Twitter and Facebook blew up as ODU adherents celebrated. My phone also blew up with text messages and phone calls from people pumped that Blaine Taylor was coming home.

Little wonder that people are excited. In his 12 seasons as ODU's men's basketball coach, Taylor won 239 games, the most in school history. He also took the Monarchs to the NCAA Tournament four times and once to the semifinals of the NIT.

And it wasn't just winning that made him popular. It was his irrepressible, irresistible personae. His personality is larger than life and he has an uncanny ability to rattle off one-liners that leave an audience in stitches.

He's returning to ODU as a major gifts fundraiser for the Old Dominion Athletic Foundation. And his popularity undoubtedly will help him. 

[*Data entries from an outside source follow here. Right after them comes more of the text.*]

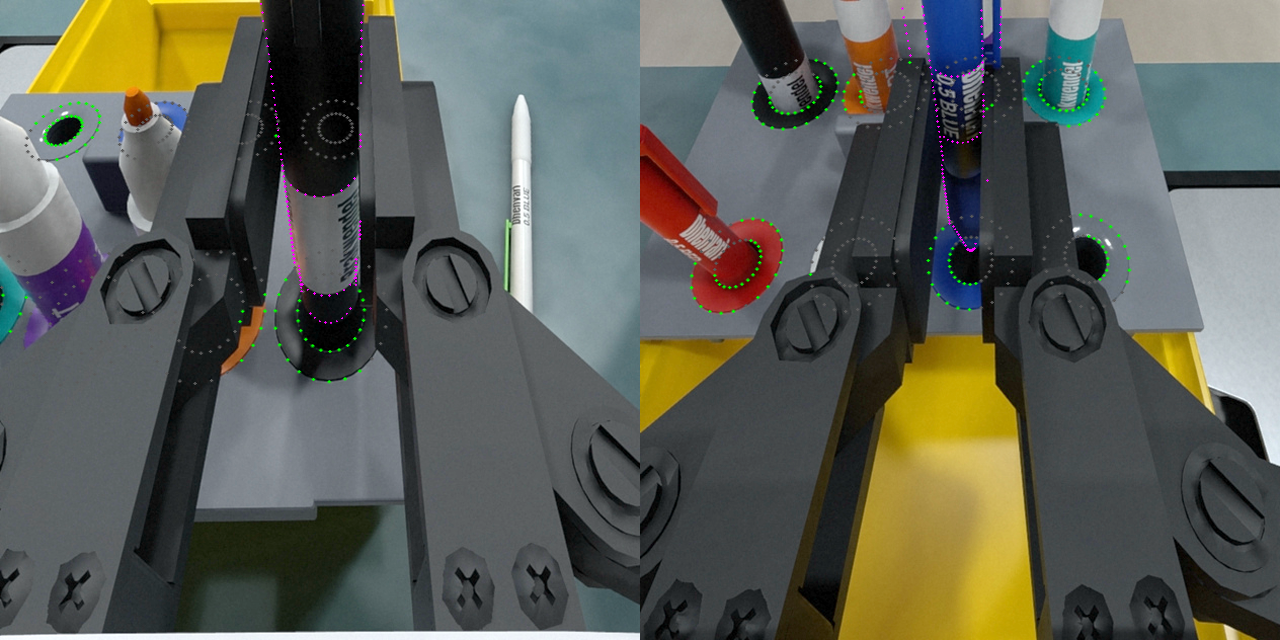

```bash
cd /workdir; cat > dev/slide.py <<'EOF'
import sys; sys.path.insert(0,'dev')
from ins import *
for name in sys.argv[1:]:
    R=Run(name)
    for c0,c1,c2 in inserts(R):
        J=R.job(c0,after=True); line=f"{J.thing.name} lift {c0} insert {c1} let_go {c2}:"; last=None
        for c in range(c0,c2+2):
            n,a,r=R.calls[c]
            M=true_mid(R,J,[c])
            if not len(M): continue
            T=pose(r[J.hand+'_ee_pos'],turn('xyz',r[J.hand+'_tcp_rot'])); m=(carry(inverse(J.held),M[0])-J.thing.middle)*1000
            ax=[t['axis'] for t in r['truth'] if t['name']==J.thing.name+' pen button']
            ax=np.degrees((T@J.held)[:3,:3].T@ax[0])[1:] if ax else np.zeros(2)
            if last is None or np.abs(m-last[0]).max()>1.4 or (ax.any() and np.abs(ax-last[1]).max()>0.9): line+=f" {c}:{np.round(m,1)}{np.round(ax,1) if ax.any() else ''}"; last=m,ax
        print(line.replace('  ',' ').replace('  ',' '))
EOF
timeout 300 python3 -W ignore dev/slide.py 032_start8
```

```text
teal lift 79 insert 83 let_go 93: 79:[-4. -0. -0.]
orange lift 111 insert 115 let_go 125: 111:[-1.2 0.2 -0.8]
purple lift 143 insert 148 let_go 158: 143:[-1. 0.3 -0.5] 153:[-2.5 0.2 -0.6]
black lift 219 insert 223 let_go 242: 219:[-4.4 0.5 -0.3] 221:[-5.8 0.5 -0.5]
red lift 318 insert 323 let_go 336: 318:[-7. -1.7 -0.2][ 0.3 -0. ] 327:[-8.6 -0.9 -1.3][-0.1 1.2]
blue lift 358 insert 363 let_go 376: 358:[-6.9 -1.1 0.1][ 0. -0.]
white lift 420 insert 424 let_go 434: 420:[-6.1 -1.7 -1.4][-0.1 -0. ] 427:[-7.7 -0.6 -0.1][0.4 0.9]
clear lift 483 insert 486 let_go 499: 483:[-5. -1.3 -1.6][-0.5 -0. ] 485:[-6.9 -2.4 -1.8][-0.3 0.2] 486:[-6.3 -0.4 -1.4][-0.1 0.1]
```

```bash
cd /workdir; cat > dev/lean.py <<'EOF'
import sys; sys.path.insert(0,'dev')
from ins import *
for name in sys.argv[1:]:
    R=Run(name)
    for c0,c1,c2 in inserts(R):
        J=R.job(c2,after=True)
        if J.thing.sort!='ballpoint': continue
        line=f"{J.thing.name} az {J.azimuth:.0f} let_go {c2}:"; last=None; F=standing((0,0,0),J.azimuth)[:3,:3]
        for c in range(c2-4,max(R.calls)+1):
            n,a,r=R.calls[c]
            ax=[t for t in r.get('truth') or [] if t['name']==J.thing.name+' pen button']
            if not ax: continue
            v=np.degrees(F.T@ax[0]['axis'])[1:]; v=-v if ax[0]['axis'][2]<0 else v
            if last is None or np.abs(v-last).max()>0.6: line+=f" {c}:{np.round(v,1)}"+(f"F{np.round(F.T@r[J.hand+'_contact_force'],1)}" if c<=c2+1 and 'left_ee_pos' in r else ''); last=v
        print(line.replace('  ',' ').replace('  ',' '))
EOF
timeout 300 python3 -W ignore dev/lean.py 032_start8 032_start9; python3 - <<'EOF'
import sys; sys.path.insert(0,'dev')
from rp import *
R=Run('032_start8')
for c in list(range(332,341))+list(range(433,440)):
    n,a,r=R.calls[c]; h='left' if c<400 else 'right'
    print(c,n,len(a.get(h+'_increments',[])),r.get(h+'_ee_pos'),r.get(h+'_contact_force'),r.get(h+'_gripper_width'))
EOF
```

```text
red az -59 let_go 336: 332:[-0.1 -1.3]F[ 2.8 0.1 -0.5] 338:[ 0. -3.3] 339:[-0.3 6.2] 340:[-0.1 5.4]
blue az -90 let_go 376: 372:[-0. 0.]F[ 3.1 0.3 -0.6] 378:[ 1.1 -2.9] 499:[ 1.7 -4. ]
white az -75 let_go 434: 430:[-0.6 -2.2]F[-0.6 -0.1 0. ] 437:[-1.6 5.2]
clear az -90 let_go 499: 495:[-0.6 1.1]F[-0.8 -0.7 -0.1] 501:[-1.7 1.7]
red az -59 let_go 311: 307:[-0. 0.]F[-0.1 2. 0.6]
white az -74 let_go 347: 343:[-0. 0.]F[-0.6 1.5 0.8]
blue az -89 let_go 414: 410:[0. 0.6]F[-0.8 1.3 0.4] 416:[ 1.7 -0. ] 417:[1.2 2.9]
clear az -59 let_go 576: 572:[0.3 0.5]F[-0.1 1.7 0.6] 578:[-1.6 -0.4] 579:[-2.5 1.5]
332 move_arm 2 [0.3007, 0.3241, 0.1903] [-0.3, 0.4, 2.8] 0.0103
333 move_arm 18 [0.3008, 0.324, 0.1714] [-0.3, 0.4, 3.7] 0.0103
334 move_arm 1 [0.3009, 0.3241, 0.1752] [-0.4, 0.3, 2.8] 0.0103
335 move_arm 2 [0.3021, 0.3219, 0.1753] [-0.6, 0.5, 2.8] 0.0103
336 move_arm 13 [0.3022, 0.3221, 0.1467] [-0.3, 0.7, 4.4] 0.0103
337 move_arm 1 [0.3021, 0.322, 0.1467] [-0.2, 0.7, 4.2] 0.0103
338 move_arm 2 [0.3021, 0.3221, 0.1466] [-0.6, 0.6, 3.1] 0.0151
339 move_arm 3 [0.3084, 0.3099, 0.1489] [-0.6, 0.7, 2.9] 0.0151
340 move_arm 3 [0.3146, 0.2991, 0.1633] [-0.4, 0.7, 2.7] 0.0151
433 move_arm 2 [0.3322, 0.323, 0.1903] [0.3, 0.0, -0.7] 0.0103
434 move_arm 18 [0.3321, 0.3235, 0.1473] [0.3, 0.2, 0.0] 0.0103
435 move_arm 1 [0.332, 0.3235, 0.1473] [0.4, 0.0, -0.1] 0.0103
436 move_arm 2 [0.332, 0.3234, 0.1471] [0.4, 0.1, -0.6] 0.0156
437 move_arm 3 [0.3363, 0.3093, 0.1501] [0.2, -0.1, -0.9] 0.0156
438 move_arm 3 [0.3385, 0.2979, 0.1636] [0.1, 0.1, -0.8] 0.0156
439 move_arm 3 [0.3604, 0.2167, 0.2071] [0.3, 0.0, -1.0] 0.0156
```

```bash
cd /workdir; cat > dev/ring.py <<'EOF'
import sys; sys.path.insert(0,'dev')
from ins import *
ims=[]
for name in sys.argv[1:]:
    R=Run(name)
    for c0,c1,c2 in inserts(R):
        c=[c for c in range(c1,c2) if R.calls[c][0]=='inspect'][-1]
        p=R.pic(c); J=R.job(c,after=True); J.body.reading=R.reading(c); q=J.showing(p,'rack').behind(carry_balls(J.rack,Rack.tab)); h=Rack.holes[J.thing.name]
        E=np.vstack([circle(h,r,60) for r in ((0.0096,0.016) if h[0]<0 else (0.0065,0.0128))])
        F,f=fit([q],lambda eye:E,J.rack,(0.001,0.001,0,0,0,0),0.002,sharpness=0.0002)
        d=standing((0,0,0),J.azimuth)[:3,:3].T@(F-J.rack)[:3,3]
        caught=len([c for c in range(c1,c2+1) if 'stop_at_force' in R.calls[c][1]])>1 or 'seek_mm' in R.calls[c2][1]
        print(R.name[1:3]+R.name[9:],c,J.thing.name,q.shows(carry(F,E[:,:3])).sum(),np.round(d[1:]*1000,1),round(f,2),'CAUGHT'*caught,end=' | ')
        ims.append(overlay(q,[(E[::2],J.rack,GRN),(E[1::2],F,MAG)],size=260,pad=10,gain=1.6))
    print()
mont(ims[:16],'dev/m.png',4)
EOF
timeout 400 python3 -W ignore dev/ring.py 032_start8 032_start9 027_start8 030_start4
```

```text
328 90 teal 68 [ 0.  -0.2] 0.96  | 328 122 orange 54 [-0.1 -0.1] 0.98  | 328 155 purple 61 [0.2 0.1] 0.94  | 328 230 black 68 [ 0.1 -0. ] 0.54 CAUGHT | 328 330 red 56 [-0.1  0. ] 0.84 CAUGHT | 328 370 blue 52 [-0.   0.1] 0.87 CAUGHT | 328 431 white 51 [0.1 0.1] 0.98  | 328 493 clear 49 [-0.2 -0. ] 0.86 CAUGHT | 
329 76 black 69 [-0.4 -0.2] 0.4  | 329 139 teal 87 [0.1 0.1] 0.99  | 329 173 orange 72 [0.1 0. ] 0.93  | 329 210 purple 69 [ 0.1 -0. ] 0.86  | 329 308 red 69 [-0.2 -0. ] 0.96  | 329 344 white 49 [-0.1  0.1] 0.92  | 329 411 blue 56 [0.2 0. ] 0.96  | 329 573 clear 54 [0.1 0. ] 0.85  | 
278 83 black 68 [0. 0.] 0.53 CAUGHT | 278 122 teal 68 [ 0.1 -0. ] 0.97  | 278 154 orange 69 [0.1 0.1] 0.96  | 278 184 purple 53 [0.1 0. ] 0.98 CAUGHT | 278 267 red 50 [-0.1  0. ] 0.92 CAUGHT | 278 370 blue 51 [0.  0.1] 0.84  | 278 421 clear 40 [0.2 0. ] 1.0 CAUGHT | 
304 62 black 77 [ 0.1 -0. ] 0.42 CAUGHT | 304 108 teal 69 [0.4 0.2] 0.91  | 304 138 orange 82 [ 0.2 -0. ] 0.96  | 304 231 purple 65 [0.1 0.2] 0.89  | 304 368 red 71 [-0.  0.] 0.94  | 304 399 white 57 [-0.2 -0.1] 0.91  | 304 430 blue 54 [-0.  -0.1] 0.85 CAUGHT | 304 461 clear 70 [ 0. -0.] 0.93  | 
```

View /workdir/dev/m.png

"Everyone loves Blaine," baseball coach Chris Finwood said.

But while Athletic Director Wood Selig made it clear that he also loves Taylor, he said that had nothing to do with hiring him.

It was, he said, purely a business decision.

"This comes at a critical juncture in ODU's and ODAF's, history," Dr. Selig said. "Never have the stakes been higher for ODU athletics."

He then rattled off a litany of needs and challenges ODU faces. ODU needs help to compete with bigger schools when it comes to Name, Image and Likeness and the transfer portal.

ODU's impending membership in the Sun Belt Conference – the Monarchs become official members on July 1 – will force the football, men's soccer, baseball and other programs to play in a much more competitive environment.

A proposed, $20 million makeover of Bud Metheny Ballpark, which Selig called "a tired, 40-year-old baseball stadium," is badly needed. For baseball to compete in the Sun Belt, the renovation has to be done.

Football and men's and women's basketball also need more resources, as does every team on campus.

Led by Executive Director Jena Virga, ODAF is already one of the most successful fundraising organizations in the Group of 5. ODAF has raised more than $100 million over the last decade and raised $11 million in calendar year 2021.

That's far more than any school in Conference USA or the Sun Belt.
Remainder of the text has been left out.